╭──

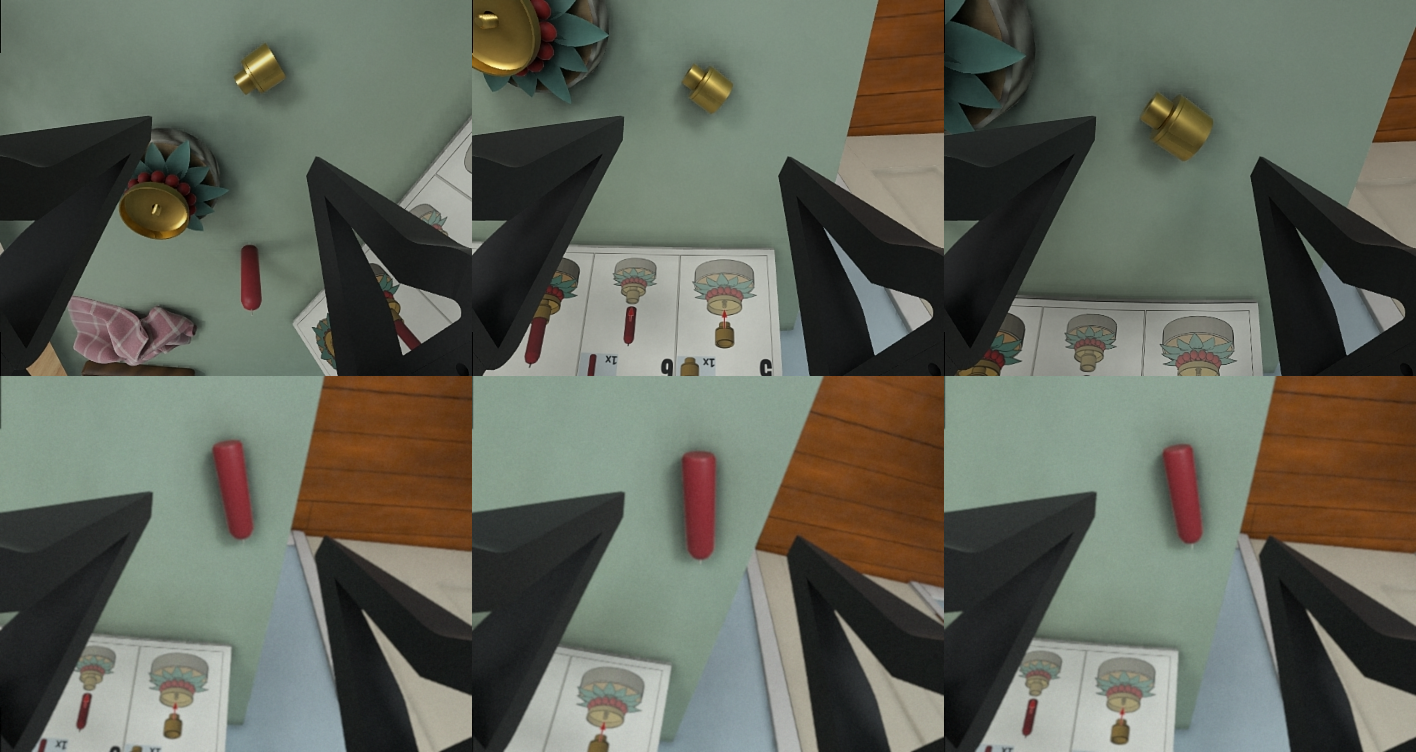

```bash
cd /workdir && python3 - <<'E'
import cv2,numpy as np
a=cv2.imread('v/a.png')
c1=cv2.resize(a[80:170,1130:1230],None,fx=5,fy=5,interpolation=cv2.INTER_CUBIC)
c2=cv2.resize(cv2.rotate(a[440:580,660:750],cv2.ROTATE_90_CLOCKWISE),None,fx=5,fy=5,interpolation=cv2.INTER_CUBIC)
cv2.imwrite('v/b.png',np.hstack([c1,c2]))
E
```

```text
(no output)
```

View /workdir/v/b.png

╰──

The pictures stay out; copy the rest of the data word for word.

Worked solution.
```bash
cd /workdir && python3 - <<'E'
import cv2,numpy as np
a=cv2.imread('v/a.png')
c1=cv2.resize(a[80:170,1130:1230],None,fx=5,fy=5,interpolation=cv2.INTER_CUBIC)
c2=cv2.resize(cv2.rotate(a[440:580,660:750],cv2.ROTATE_90_CLOCKWISE),None,fx=5,fy=5,interpolation=cv2.INTER_CUBIC)
cv2.imwrite('v/b.png',np.hstack([c1,c2]))
E
```

```text
(no output)
```

View /workdir/v/b.png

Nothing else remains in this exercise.